Aux yeux de ses contempteurs et procureurs, souvent prompts à endosser les habits de directeurs de conscience et de pères-fouettards moralisateurs, Issa Tchiroma Bakary n’aurait, à première vue, aucun mérite particulier pour se retrouver au centre d’un tel capital de sympathie dans la dynamique actuelle du changement.

Issa Tchiroma, l’improbable vecteur du changement.

Aux yeux de ses contempteurs et procureurs, souvent prompts à endosser les habits de directeurs de conscience et de pères-fouettards moralisateurs, Issa Tchiroma Bakary n’aurait, à première vue, aucun mérite particulier pour se retrouver au centre d’un tel capital de sympathie dans la dynamique actuelle du changement.

Pourtant, et il le reconnaît lui-même, le moment semble lui sourire, porté à la fois par la providence et par un peuple lassé de se faire berner, qui a décidé cette fois-ci de prendre le taureau par les cornes, quitte à tirer le diable par la queue.

C’est une logique du paradoxe, presque de l’absurde : le peuple choisit de se servir de Tchiroma comme d’un serpent, sur le dos duquel il lui faut traverser un fleuve infesté de caïmans pour atteindre l’autre rive — celle du renouveau tant attendu, ou plus exactement de la renaissance .
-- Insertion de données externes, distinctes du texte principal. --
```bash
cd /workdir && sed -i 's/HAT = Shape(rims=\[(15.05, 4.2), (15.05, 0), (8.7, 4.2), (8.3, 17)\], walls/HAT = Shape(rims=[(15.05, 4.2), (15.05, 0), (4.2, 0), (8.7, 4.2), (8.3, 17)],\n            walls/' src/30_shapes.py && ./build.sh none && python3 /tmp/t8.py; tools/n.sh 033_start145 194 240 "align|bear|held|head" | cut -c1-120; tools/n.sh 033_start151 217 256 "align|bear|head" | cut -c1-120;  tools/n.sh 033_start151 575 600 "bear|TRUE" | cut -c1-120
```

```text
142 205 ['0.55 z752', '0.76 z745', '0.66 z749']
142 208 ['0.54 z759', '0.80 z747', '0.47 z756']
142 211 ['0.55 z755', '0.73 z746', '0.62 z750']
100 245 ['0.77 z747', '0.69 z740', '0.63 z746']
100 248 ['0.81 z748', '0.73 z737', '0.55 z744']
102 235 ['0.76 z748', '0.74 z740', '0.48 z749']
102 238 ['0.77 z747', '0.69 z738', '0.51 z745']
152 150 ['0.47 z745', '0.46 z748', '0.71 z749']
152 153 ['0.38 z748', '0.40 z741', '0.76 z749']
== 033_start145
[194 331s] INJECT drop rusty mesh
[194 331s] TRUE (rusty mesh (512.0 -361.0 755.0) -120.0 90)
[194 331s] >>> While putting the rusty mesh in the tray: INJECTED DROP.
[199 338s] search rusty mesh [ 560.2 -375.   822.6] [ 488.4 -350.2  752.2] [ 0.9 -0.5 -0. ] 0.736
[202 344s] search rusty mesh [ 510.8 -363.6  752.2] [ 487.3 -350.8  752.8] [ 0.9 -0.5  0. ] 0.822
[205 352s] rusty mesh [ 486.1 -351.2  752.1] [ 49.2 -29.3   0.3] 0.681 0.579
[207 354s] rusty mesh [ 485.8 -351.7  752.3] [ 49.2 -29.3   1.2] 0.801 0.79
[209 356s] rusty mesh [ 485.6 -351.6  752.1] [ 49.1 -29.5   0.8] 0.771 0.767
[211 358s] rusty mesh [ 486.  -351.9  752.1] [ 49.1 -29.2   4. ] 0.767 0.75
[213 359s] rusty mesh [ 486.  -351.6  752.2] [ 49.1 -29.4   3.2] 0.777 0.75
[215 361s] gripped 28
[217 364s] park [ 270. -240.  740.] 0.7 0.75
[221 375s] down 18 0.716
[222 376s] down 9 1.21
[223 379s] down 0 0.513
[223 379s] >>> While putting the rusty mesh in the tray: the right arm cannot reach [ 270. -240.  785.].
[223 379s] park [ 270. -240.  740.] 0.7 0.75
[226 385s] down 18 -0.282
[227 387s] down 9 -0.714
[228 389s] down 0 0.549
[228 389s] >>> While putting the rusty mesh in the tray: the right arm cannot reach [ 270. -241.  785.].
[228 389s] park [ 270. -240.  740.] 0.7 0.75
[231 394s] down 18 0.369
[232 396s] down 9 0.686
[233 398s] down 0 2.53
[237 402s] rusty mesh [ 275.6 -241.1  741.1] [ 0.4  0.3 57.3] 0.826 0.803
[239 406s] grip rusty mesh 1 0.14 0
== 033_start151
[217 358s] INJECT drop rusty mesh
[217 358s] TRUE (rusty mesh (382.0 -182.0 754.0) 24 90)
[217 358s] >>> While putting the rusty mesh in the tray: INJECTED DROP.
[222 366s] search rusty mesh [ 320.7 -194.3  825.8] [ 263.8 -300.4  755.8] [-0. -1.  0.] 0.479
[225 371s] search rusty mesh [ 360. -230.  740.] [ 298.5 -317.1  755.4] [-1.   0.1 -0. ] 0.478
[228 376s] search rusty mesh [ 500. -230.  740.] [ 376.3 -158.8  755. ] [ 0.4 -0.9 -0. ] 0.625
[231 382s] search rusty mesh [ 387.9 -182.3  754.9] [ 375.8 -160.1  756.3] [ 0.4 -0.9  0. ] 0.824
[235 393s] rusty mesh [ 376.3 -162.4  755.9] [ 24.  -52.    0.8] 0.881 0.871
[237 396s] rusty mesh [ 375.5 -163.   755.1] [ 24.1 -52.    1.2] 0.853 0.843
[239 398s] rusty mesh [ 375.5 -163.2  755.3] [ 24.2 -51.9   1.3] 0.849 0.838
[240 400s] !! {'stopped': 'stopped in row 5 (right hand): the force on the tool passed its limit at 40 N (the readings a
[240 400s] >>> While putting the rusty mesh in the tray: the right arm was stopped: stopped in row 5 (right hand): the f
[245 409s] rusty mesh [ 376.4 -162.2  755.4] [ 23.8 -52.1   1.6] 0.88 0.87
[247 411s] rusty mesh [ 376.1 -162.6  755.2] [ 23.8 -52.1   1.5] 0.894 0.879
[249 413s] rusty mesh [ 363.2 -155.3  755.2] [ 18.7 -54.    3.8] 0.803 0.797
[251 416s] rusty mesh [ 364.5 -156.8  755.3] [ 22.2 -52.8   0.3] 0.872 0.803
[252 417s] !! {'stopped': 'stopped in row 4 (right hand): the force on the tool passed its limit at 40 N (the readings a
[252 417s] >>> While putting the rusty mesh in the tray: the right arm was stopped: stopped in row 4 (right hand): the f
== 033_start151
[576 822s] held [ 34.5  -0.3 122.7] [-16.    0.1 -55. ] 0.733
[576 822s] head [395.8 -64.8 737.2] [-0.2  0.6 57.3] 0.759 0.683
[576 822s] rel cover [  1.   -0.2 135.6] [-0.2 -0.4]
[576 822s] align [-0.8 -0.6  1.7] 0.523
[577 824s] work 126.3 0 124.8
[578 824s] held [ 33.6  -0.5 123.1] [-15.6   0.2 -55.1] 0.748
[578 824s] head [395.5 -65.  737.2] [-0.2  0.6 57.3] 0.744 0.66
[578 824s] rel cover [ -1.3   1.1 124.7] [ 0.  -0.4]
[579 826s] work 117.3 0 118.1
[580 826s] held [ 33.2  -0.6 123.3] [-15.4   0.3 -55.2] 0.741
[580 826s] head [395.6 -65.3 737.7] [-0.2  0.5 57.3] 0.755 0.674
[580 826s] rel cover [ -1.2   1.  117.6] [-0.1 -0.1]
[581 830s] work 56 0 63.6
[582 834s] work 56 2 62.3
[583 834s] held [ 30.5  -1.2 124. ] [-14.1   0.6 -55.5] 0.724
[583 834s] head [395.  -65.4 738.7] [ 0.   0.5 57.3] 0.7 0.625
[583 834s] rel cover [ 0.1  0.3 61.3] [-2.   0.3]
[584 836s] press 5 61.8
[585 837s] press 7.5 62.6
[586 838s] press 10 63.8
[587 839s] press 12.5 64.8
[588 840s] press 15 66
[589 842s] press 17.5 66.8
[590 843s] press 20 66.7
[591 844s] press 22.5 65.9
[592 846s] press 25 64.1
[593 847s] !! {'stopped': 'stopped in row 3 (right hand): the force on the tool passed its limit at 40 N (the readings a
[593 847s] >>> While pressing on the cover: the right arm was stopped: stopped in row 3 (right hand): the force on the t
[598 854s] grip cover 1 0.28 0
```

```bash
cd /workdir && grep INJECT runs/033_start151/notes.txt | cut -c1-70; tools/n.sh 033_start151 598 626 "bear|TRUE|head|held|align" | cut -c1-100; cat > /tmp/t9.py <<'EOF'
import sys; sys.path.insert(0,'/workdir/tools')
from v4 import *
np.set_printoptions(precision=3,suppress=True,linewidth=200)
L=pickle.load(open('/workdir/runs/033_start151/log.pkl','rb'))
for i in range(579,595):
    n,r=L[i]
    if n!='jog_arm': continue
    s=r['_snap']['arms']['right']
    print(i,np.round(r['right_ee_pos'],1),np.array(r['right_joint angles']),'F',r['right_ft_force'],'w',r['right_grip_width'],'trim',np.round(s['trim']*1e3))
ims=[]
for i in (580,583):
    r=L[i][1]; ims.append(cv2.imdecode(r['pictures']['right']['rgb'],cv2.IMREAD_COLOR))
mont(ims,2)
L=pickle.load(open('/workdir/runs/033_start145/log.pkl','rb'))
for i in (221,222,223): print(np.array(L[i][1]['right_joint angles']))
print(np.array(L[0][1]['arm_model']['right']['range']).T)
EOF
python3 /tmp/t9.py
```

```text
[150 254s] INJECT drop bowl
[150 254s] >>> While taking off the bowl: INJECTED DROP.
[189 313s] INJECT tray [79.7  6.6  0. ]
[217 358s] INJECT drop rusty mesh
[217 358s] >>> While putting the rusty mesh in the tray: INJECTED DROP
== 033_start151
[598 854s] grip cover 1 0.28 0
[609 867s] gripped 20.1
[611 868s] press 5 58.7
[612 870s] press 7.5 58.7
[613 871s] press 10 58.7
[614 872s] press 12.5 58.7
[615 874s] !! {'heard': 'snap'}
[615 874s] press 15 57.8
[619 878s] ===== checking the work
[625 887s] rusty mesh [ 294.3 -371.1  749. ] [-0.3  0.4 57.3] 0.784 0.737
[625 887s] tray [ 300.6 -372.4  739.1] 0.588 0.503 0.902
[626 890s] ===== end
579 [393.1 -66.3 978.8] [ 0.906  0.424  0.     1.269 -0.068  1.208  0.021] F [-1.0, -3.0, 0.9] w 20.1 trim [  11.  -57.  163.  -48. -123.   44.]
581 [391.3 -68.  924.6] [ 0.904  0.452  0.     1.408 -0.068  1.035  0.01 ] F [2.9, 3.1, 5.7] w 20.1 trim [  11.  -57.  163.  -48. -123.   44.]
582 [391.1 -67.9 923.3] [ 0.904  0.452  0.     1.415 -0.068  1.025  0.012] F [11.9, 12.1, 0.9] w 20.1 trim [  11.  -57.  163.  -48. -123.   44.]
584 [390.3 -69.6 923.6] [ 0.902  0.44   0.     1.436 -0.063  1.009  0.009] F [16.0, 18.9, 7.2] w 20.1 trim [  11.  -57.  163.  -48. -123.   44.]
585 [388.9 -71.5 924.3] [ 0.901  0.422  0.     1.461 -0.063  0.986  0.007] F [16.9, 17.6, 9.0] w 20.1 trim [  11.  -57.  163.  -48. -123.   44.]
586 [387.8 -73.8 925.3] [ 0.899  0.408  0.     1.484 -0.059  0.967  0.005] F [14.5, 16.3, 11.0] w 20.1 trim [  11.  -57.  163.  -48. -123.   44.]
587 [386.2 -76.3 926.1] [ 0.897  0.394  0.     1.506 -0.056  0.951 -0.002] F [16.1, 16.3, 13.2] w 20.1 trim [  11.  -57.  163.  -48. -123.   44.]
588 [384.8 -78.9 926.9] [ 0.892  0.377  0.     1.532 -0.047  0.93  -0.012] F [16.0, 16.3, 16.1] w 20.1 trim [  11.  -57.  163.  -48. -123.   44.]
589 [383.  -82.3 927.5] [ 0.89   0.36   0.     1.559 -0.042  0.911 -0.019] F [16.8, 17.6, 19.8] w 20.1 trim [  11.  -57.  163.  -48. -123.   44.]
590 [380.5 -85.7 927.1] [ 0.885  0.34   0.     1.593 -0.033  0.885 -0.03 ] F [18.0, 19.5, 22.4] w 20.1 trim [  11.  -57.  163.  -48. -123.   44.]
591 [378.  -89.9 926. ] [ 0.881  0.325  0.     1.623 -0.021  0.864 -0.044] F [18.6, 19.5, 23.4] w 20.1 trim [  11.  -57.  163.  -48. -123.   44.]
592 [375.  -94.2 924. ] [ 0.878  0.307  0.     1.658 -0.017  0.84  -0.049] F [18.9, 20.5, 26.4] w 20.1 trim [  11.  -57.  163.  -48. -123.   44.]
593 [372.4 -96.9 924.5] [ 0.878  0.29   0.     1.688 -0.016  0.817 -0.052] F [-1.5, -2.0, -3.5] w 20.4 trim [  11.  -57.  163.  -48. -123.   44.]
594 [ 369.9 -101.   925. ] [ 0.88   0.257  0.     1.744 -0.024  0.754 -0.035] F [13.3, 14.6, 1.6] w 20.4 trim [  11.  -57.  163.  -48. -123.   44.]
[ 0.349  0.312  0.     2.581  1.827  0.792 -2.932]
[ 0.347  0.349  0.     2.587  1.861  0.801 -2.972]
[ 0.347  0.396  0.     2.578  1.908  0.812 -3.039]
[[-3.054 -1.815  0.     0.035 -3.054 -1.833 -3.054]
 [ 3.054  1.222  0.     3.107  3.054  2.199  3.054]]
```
En clair, il ne s’agit pas ici d’un triomphe personnel, mais d’une stratégie de survie collective, où la raison politique se mêle à l’instinct de conservation. Et parfois, dans l’histoire des peuples, c’est par les voies les plus inattendues que se frayent les véritables chemins du changement. Et c’est en cela que se réalisent les Évangiles:  » Les chemins du Seigneur sont sinueux et impénétrables »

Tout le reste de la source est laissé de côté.